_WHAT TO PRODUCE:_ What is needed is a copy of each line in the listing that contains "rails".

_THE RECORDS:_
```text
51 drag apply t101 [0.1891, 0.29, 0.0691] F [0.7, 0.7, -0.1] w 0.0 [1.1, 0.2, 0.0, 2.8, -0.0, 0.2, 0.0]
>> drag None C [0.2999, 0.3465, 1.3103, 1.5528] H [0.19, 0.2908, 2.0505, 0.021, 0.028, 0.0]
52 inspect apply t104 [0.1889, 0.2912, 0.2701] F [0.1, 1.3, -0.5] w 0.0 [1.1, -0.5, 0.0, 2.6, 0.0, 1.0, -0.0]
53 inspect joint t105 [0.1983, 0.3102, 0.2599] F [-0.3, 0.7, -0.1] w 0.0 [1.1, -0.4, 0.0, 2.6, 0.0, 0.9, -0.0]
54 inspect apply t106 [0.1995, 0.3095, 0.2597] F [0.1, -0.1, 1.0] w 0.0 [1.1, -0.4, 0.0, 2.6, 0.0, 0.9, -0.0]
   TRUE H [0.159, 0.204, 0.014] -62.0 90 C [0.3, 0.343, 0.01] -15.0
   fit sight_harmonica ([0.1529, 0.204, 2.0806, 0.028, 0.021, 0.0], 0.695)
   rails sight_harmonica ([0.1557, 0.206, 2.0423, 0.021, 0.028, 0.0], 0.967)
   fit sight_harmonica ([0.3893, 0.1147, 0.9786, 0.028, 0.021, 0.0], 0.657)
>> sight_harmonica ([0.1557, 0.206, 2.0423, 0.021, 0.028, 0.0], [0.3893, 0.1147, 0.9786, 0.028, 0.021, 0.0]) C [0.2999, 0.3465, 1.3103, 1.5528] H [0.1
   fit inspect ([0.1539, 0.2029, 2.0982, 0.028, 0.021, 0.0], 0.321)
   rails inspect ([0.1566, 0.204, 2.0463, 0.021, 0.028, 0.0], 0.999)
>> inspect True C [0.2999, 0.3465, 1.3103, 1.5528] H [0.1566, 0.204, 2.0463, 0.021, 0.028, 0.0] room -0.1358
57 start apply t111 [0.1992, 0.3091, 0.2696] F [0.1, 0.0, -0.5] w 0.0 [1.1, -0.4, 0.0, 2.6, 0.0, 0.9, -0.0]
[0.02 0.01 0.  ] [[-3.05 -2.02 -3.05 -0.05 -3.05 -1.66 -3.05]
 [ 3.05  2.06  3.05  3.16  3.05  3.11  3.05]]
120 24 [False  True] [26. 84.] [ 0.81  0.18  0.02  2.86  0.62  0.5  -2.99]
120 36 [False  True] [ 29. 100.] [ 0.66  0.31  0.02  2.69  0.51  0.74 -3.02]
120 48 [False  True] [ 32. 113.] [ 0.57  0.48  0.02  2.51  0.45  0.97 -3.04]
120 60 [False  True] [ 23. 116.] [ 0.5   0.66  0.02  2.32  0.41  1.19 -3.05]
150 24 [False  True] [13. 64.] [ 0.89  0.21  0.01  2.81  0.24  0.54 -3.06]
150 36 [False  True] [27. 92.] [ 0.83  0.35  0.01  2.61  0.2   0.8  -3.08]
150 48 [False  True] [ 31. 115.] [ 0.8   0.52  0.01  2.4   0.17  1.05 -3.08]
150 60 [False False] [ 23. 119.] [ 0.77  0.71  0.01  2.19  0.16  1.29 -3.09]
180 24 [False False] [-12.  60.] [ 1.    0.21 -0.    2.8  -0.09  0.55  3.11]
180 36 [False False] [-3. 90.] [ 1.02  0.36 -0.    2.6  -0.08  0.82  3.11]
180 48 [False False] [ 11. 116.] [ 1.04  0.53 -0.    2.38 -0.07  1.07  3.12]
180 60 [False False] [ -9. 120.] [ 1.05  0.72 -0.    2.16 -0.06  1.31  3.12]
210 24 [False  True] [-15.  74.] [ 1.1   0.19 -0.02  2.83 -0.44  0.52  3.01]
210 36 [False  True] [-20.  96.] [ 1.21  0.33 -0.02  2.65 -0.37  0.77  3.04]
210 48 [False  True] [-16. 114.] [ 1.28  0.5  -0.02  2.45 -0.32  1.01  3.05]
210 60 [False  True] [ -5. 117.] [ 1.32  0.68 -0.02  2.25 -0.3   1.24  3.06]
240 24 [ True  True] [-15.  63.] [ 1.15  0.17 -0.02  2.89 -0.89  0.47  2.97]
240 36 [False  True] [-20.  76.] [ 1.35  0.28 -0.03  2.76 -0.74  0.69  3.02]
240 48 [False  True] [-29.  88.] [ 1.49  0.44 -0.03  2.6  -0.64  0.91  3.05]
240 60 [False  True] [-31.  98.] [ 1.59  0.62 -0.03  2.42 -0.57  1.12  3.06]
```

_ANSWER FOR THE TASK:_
   rails sight_harmonica ([0.1557, 0.206, 2.0423, 0.021, 0.028, 0.0], 0.967)
   rails inspect ([0.1566, 0.204, 2.0463, 0.021, 0.028, 0.0], 0.999)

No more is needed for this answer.